Intégration sociale grâce à la mobilité
Certains politiques aiment à se faire connaître par de grandes phrases du type «ceux qui vivent de l’aide sociale ne doivent pas être propriétaires d’une voiture». Il est incontestable que certains investissements soulèvent des questions. Mais il y a des professions pour l’exercice desquelles un véhicule est indispensable: sans voiture, pas d’emploi. Pour les personnes handicapées, la mobilité est souvent synonyme d’indépendance. Sans oublier que sans voiture, elles ne pourraient plus prendre part à la vie sociale. Ainsi, la SSUP et quelques fondations ont financé l’achat de la voiture d’une famille de six personnes qui rencontrait des difficultés financières. En effet, en 2011, la mère de 36 ans a été confrontée au diagnostic d’une maladie neurogénétique provoquant une atrophie progressive de la musculature. Sa fille de 5 ans a commencé à présenter les mêmes symptômes en 2004. Très rapidement, la mère a eu besoin d’un fauteuil roulant pour se déplacer à l’extérieur de chez elle.
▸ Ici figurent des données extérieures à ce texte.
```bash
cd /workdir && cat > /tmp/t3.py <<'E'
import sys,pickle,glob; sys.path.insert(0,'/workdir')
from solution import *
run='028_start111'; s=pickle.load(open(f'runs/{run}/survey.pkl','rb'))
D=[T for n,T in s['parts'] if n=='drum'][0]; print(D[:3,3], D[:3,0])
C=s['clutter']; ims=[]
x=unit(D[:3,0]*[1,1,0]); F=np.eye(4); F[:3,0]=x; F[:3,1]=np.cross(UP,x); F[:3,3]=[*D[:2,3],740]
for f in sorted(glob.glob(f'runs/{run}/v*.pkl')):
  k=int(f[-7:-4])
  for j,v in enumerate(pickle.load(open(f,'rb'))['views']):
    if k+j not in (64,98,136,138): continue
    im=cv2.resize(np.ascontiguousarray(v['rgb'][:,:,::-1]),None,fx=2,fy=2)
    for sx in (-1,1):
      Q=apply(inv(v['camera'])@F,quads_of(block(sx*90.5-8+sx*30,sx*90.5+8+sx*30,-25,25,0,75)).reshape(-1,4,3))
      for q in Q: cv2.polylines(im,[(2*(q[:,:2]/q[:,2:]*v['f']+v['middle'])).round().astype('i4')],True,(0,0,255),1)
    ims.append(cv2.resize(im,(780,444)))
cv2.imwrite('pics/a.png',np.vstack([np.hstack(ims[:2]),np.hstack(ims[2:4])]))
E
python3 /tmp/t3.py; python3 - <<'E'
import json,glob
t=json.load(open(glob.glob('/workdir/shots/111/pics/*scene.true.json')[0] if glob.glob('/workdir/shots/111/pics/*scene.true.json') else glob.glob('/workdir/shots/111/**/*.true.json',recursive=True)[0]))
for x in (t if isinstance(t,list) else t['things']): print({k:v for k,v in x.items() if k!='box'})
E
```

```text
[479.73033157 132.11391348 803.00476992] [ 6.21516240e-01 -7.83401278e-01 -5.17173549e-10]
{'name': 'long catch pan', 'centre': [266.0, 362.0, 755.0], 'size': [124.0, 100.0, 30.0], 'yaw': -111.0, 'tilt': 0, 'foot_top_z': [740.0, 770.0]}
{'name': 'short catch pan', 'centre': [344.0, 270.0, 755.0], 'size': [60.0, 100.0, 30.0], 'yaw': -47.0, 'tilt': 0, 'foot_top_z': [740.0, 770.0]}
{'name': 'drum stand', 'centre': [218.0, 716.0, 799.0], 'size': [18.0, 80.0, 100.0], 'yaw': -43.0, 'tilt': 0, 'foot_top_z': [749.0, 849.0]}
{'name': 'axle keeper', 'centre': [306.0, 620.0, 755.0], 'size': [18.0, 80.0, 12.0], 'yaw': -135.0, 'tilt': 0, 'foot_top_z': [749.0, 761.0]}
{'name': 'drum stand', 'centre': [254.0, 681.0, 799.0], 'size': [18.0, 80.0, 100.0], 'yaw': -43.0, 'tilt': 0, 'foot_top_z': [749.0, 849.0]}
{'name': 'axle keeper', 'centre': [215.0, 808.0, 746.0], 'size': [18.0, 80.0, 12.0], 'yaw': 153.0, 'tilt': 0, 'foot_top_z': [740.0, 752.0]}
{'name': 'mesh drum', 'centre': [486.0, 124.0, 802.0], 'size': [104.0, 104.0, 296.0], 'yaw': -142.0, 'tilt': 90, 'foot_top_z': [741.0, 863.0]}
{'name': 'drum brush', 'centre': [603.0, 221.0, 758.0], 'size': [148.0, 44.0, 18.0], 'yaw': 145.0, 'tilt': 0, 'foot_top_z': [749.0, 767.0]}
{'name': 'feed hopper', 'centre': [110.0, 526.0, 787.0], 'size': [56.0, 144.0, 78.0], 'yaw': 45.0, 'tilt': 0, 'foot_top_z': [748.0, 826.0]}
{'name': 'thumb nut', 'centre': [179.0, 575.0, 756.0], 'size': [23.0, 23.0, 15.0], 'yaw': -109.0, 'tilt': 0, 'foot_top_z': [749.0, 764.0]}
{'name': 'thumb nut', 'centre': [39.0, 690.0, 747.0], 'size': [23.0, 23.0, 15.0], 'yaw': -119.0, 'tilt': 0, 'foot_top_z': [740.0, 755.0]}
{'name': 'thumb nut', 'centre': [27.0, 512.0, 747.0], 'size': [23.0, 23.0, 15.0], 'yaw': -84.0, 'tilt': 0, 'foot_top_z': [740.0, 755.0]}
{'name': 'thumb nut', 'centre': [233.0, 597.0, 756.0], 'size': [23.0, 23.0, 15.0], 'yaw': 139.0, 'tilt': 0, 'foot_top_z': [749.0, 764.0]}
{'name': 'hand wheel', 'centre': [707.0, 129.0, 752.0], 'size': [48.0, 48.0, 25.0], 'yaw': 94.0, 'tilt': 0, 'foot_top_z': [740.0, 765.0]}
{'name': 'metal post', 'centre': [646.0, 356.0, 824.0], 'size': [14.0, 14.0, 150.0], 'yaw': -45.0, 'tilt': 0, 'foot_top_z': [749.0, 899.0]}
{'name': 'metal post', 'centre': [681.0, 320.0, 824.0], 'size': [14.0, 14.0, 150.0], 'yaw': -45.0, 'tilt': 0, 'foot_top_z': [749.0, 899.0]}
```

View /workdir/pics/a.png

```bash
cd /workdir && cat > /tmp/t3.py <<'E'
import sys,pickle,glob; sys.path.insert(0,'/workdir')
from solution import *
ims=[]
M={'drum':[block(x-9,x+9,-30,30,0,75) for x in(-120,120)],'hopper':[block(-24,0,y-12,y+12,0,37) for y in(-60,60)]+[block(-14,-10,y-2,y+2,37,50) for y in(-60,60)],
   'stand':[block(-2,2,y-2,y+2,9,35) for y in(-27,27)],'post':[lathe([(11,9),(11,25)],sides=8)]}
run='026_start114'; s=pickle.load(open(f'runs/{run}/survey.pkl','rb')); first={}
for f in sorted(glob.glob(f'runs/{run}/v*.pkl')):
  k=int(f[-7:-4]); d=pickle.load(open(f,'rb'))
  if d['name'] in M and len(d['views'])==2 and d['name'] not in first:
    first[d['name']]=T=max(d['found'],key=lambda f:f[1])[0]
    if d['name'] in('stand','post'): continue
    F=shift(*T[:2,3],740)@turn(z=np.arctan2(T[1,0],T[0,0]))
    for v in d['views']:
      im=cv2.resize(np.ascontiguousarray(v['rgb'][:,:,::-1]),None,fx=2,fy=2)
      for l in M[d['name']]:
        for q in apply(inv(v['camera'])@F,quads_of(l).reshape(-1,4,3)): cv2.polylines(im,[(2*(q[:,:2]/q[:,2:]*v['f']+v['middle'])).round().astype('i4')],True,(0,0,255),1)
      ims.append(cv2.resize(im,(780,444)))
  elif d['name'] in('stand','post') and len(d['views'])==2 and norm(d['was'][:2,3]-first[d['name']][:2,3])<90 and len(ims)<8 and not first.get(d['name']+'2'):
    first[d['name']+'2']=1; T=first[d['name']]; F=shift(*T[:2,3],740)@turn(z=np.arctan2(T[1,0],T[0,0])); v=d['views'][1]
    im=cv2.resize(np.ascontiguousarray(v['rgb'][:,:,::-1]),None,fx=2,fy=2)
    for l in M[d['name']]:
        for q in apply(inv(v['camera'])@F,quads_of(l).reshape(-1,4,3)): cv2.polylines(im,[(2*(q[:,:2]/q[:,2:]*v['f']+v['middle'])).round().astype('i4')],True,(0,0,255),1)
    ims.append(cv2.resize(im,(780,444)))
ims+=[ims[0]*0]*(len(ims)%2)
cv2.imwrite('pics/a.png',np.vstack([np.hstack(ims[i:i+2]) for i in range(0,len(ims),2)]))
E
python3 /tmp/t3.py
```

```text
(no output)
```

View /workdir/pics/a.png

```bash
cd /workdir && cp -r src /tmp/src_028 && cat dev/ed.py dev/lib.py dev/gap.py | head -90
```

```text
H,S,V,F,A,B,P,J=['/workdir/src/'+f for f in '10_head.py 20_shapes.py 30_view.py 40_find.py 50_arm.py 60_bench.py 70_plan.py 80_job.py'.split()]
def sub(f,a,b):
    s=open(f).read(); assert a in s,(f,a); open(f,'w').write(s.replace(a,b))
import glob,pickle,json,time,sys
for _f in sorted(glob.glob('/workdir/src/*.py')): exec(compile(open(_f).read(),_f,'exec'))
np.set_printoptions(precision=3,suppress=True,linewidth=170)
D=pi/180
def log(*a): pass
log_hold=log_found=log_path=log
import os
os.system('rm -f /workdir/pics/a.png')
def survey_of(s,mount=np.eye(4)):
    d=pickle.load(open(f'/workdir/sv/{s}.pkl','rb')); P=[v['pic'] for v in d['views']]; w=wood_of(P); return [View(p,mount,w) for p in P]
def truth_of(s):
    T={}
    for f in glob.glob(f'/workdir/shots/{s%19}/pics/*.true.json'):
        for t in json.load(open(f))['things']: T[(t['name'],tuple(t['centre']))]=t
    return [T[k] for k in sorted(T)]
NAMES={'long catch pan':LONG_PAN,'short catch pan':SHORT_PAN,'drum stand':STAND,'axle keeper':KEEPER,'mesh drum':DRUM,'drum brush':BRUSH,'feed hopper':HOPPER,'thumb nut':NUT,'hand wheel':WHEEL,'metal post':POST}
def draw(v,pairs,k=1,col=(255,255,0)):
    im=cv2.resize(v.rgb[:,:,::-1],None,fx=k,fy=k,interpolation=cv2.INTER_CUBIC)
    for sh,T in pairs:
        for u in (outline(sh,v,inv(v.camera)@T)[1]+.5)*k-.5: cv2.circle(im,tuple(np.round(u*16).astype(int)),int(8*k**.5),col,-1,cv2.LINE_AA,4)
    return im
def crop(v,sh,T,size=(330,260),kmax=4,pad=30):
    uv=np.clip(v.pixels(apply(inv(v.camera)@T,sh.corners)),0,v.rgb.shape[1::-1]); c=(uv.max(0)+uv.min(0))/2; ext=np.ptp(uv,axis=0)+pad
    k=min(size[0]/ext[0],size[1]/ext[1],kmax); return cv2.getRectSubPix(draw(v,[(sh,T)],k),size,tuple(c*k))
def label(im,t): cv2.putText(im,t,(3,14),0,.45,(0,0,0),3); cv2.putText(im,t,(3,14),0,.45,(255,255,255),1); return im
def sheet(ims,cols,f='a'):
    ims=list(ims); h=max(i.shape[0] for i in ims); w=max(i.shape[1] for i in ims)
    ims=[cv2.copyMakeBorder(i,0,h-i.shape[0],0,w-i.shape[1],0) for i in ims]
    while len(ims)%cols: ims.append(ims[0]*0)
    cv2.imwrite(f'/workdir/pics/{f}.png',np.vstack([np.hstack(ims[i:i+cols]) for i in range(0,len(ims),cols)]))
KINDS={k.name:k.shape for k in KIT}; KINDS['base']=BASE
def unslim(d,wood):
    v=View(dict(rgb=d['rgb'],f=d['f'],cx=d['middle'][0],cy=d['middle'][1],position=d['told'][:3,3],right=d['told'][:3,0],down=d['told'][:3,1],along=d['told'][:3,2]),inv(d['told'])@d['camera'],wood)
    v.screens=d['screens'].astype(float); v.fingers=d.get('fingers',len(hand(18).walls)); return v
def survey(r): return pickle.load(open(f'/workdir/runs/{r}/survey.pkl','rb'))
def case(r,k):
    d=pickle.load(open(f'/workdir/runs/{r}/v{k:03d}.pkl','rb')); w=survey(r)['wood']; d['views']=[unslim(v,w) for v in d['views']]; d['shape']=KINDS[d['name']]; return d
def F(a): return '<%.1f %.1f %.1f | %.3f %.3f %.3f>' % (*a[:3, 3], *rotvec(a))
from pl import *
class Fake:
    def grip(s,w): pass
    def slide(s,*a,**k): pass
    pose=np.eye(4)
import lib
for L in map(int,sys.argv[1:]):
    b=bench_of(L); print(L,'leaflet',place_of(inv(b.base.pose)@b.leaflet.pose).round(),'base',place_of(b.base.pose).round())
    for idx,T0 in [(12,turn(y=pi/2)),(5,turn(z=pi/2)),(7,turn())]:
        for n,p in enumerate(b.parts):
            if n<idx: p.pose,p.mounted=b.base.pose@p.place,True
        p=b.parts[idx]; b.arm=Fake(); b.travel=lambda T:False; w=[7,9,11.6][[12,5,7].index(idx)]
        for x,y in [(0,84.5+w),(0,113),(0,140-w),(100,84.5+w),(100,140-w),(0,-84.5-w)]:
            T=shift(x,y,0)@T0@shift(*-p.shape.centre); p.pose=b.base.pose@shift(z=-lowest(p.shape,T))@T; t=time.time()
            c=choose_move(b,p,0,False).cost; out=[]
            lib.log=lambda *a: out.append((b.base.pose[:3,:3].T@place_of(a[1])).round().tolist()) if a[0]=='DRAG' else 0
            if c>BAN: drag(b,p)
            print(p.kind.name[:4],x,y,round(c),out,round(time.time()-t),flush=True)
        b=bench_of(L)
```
La famille a dû déménager dans un appartement approprié aux personnes handicapées et acquérir une voiture permettant de transporter des fauteuils roulants. Or, ces dépenses ne sont prises en charge ni par l’Etat ni par l’assurance. SOS Beobachter et la SSUP ont eu l’idée d’adresser ensemble une lettre aux organisations automobiles, en leur suggérant de créer un fonds spécifique pour venir en aide dans des cas similaires. Toutefois, l’ESA (organisation d’achat de la branche suisse de l’automobile et des véhicules à moteur), auto-suisse (les importateurs) et AUTO ALLIANZ (fondation défendant les intérêts des automobilistes) n’ont même pas daigné confirmer réception de cette lettre.